Kimbilir, belki de “KKTC” ve “Kıbrıs Rum Kesimi” diye diye, dediklerine kendileri de inanır oldular, alıştı gittiler!

Daha böyle neler yok ki! Örneğin şu yıllardır Kürt ve Kürdistan adını yasaklamalarına bakın.. (Şimdi Kürt lafına çar naçar biraz alıştılar da, Kürdistan adı üzerindeki ambargo hala sürüyor.) Sanki bu TC’nin sınırları içindeki topraklar binlerce yıldan beri Türkiye ve sanki tarihte Kürdistan diye bir ülke hiç olmamış…

Oysa “Türkiye” adı TC’nin kuruluşu ile başlıyor, yani topu topu 80 yıldır. Daha önce böyle bir ülke ve böyle bir isim yok. Kürdistan ise, Kürtlerin ülkesi olarak binlerce yıldan beri var. Türkler, Orta Asya’dan çıkıp İran ve Azerbaycan üzeri bir süre oyalanıp buraya geldikleri zaman da burada Kürtler ve Kürdistan vardı.

İşin garibi, Kürtleri ve Kürdistan’ı yok sayıp herkesi bir kalem darbesiyle, emirle, sopanın ve süngünün gücüyle Türk saymaya kalkışanların çoğunluğunun soyunu sopunu araştırın, kendileri Türk filan değiller…

Şimdi de şu Güney Kürdistan sorunu… Irak’ta daha 1958 Anayasası Irak’ı, başlıca iki asli unsurdan, Kürtlerden ve Araplardan oluşan, iki uluslu bir ülke sayıyor, Kürtçeyi ise o zamandan beri resmi dil olarak kabul ediyordu.

1970’te ise, uzun bir gerilla savaşının ardından, Kürt liderliği ve Bağdat hükümeti arasında yapılan anlaşma ile Kürdistan’a otonomi tanındı. Erbil kenti Otonom Kürdistan’ın başkenti oldu. Burada, bizzat Irak merkezi hükümeti tarafından Kürdistan Hükümeti ve Parlamentosu için binalar yapıldı.

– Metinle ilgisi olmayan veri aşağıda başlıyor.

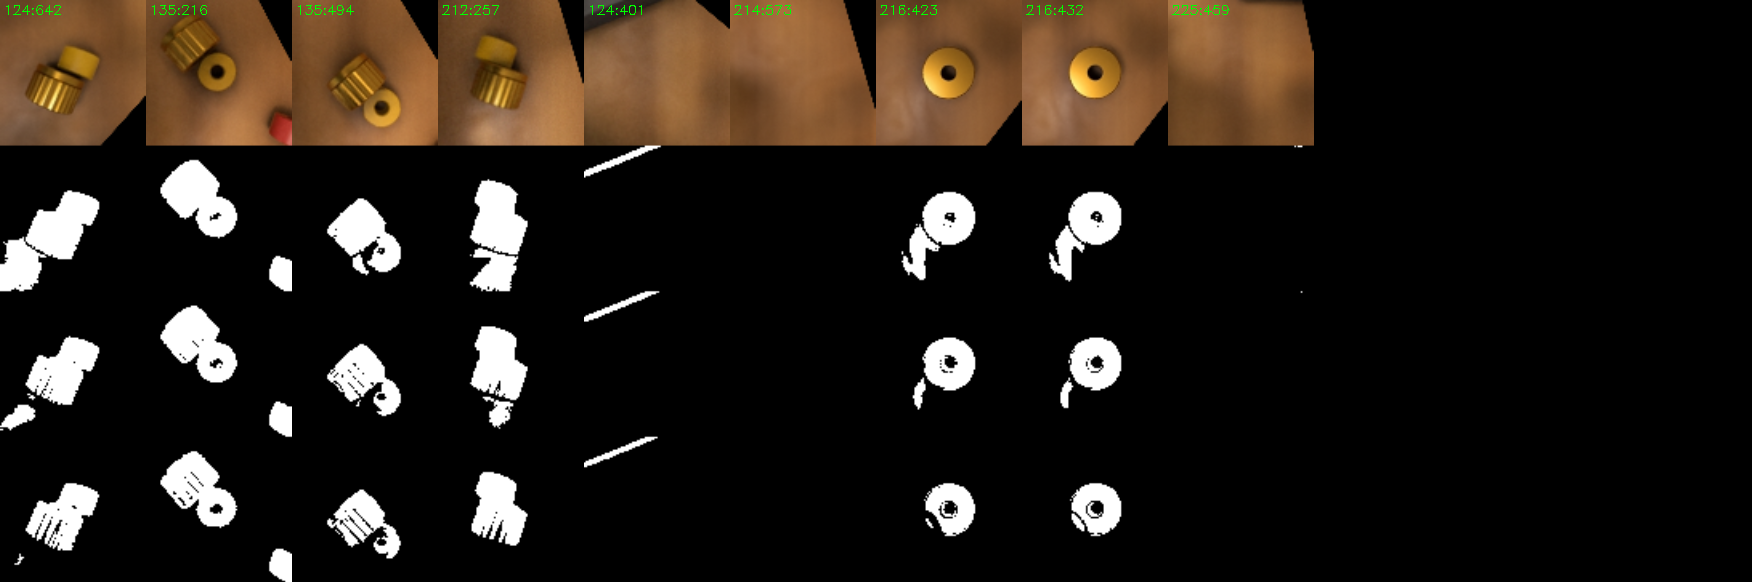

Son olarak, “Irak Geçici Yönetim Yasası” ile Kürdistan federal bir bölge oldu, Kürdistan’daki mevcut özerk yönetim, hükümet ve parlamento bir kez daha tanındı. Kürt dili, Arapça ile birlikte yine iki resmi dilden biri.

Ama Irak’ın Arap ve Kürt halklarının, bu ülkenin sahiplerinin bulduğu ve tüm uygar dünyanın da saygı gösterdiği bu çözümü Türk devleti, hükümeti, düzenin sözcüsü basın tanımıyor, tanımak istemiyor!

Habur Kapısı’nda gümrük vergisi alınmasını, “Kürtlerin haraç alması” olarak niteliyor.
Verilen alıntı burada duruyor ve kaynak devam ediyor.